Wall Street cauta, siluramento Tillerson affosserà accordo nucleare Iran? Occhio a petrolio anche per Opec
Lo S&P 500 riagguanta la soglia dei 2.800 punti per la prima volta dagli inizi di febbraio: a Wall Street, all’inizio della giornata di contrattazioni, il sentiment appare positivo, a dispetto della notizia del siluramento di Rex Tillerson dalla sua posizione di segretario di Stato Usa.
I rumor sono stati confermati dallo stesso Donald Trump che, con un tweet, ha scritto che il posto di Tillerson sarà preso dall’attuale numero uno della Cia, Mike Pompeo.
Più che a Tillerson, nelle prime battute della seduta i mercati guardano al trend dell’indice dei prezzi al consumo degli Stati Uniti, con gli investitori che tirano un sospiro di sollievo. Il trend delle pressioni inflazionistiche rimane infatti ben sotto controllo, e quello dei salari si conferma addirittura piatto.
Su base mensile, il dato rallenta anche il passo, dopo il +0,5% di gennaio: è vero comunque che i prezzi delle abitazioni, degli articoli di abbigliamento e assicurazione auto sono avanzati per il secondo mese consecutivo.
A Wall Street, è il fattore inflazione che sembra confermarsi principale market mover, smorzando i timori su ulteriori strette monetarie da parte della Federal Reserve.

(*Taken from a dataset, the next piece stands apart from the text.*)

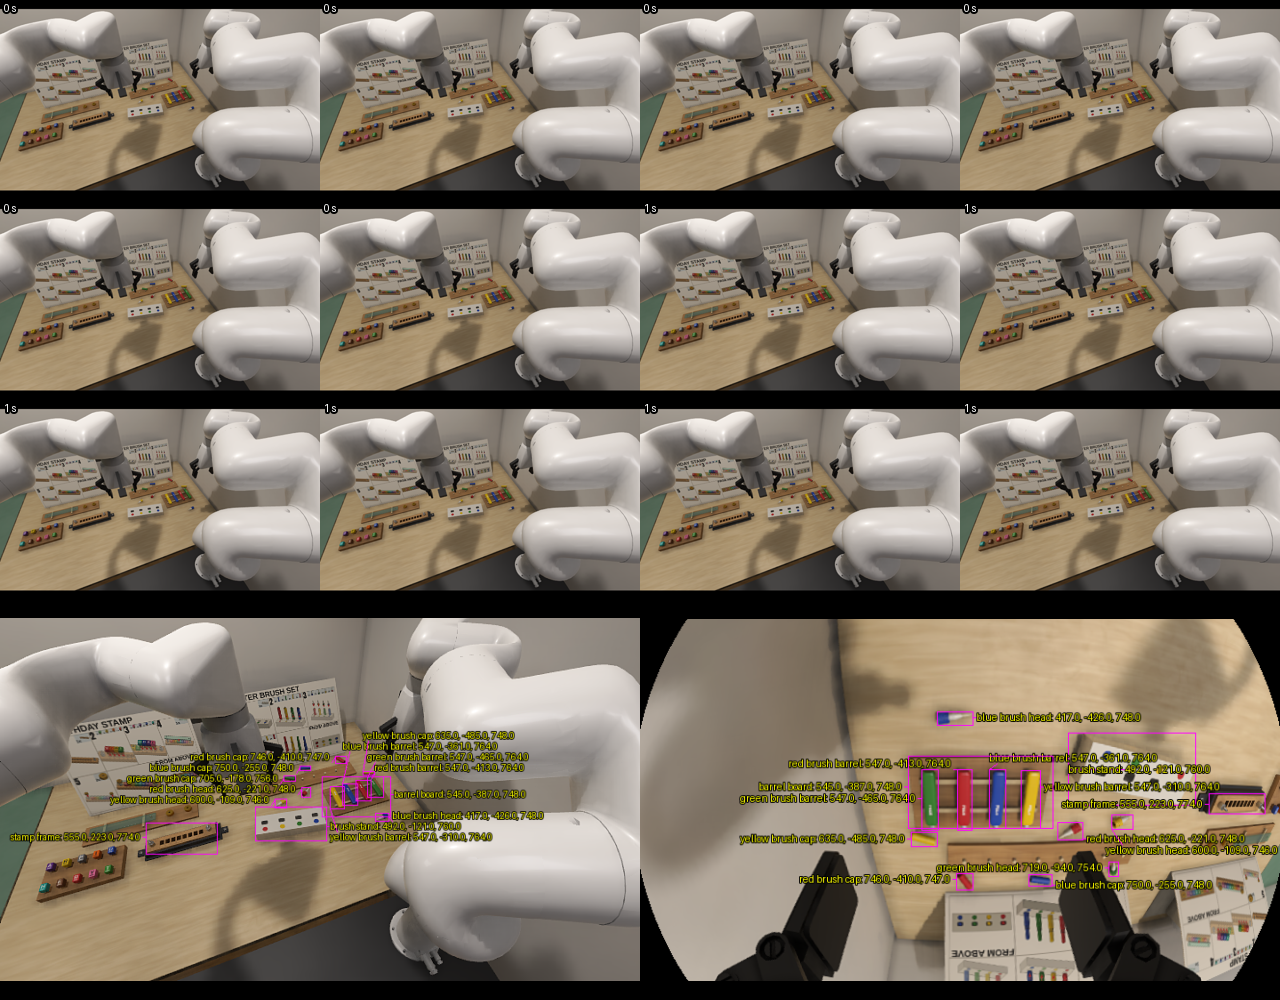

Successivamente, analisti e trader iniziano a riflettere sulle implicazioni geopolitiche del licenziamento di Tillerson. I prezzi del petrolio salgono, con quelli scambiati a New York che superano ampiamente la soglia di $65 al barile, scontando il rischio che l’accordo sul nucleare siglato tra l’Iran e la precedente amministrazione Usa di Barack Obama abbia i giorni contati.
Come afferma in un’intervista Phil Flynn, analista senior dei mercati presso Price Futures Group, “ora che Tillerson se ne è andato, aumentano le probabilità che l’accordo con l’Iran venga affossato. E ciò aumenta il rischio geopolitico di sanzioni sull’Iran e di conseguenza i prezzi del petrolio”.
Le quotazioni del petrolio tornano però poi a puntare verso il basso: sullo sfondo, le opinioni divergenti in seno all’Opec.
Come ha riportato il Wall Street Journal qualche ora fa, la disputa – che vede protagonisti soprattutto l’Iran e l’Arabia Saudita – riguarda il prezzo a cui il cartello dovrebbe tendere.
Secondo l’Iran, l’Opec non dovrebbe sostenere i prezzi al rialzo in modo eccessivo, in quanto ciò scatenerebbe una maggiore produzione da parte dei produttori di gas di scisto negli Stati Uniti. Mentre l’Arabia Saudita, in vista dell’Ipo – che sarebbe anche a rischio – di Saudi Aramco, ha tutto l’interesse a spingere in alto le quotazioni del greggio verso quota $70, secondo indiscrezioni vicine al regno.
Alle 16.40 circa ora di New York, il contratto WTI Crude scambiato sul Nymex cede -1,58% a $60,39, mentre il Brent arretra di -1,19% a $64,18 al barile.